Президент предлагал признать заслуги Италии как Участницы войны против Германии, поскольку на заключительном этапе она выступила в союзе со странами антигитлеровской коалиции. Жесткие условия капитуляции естественны по отношению к Германии. Что же касается Италии, то их следует заменить обязательствами итальянского правительства: во-первых, воздержаться вплоть до заключения мирного договора от каких бы то ни было враждебных действий против любой из Объединенных наций и, во-вторых, не содержать никаких военных сил, кроме разрешенных союзниками. Контроль над положением в Италии должен быть смягчен и ограничен мерами, необходимыми для обеспечения союзных военных потребностей, пока союзные силы остаются в Италии.

Окончив речь, Трумэн строго оглядел присутствующих, как бы предупреждая, что никаких отклонений от повестки дня он в дальнейшем не потерпит.

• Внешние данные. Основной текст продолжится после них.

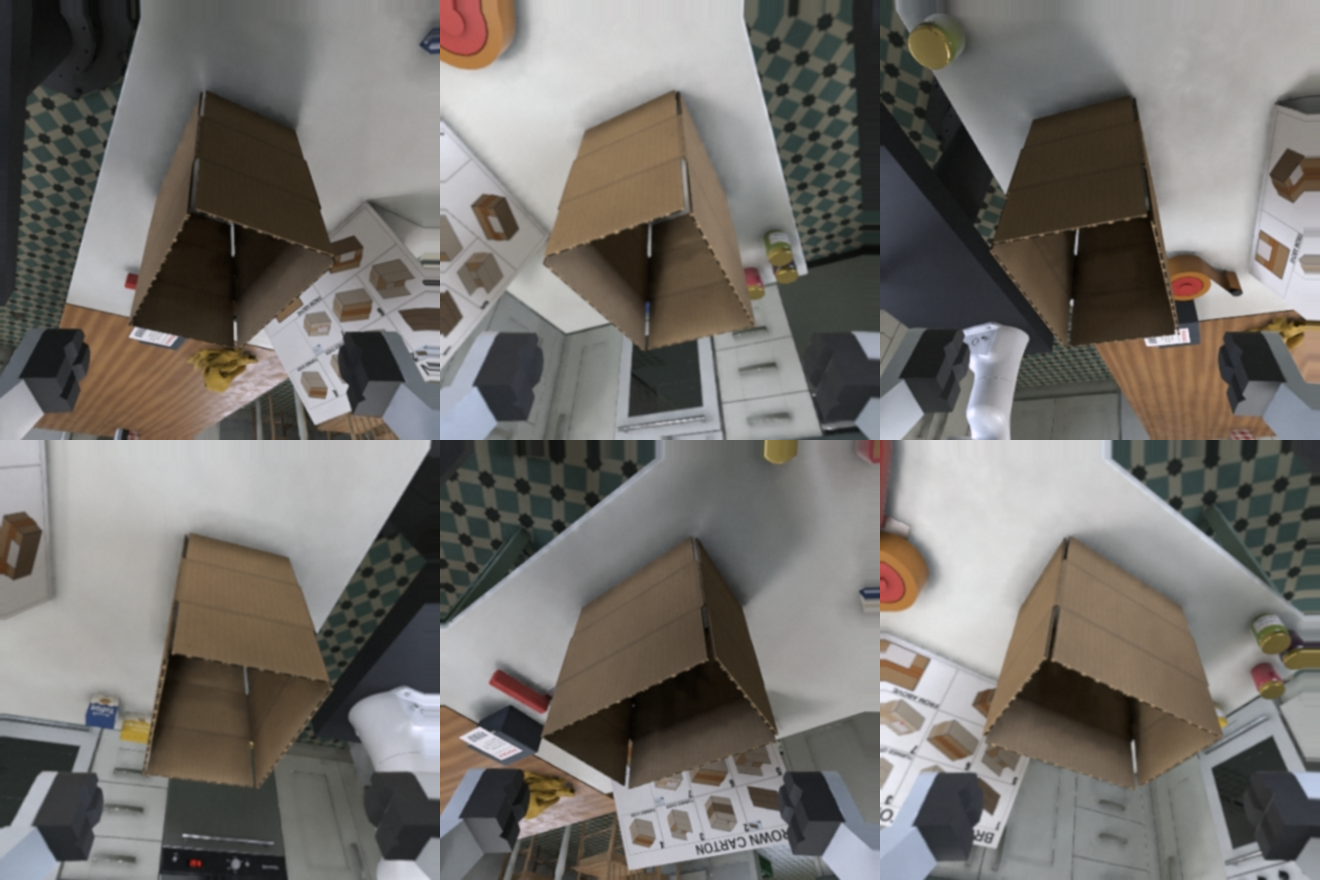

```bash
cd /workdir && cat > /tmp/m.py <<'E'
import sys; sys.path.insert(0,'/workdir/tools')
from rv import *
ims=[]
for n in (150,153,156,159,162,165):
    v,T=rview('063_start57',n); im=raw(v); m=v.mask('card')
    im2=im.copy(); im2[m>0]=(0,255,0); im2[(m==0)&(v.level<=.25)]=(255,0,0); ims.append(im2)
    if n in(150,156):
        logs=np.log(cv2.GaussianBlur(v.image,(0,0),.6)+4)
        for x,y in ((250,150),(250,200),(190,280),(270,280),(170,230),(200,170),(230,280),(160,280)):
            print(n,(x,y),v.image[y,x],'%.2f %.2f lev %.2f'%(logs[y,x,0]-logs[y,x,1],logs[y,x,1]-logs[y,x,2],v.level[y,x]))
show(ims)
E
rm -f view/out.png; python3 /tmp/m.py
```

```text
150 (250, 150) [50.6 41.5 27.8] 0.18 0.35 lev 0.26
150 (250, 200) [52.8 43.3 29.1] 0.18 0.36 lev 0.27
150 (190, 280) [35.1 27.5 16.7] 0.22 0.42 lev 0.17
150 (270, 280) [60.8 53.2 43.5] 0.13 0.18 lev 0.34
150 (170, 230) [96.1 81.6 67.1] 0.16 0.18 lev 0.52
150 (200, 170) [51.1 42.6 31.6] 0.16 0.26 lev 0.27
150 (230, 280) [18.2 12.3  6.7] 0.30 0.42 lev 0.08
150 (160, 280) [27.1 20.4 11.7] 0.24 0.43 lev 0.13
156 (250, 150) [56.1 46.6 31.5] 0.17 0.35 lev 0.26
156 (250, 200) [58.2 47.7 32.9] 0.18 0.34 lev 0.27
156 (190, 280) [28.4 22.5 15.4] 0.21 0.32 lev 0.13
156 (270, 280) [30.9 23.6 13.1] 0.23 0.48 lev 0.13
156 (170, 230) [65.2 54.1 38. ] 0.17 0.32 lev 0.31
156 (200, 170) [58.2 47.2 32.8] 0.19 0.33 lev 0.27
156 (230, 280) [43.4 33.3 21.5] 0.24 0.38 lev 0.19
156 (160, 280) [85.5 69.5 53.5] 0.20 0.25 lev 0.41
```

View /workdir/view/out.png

Бирнс, пожалуй, впервые за последние дни был доволен президентом. Высказанные Трумэном предложения были подготовлены Бирнсом буквально за час до начала заседания. Министрами они не обсуждались – по крайней мере, в столь четко сформулированном виде, – хотя включить в повестку дня вопрос об Италии было решено.

Теперь все зависело от Сталина. Его возражения можно было предвидеть. Прежде всего он обратит внимание на то, что, смягчая условия для Италии, Трумэн хочет накрепко приковать эту страну к американской колеснице. Однако вряд ли Сталин будет называть вещи своими именами. Вернее всего, он начнет доказывать, что Германия Гитлера и Италия Муссолини представляли в минувшей войне как бы одно целое. Да, скажет он, Италия закончила войну на стороне союзников, но это не снимает с нее вины.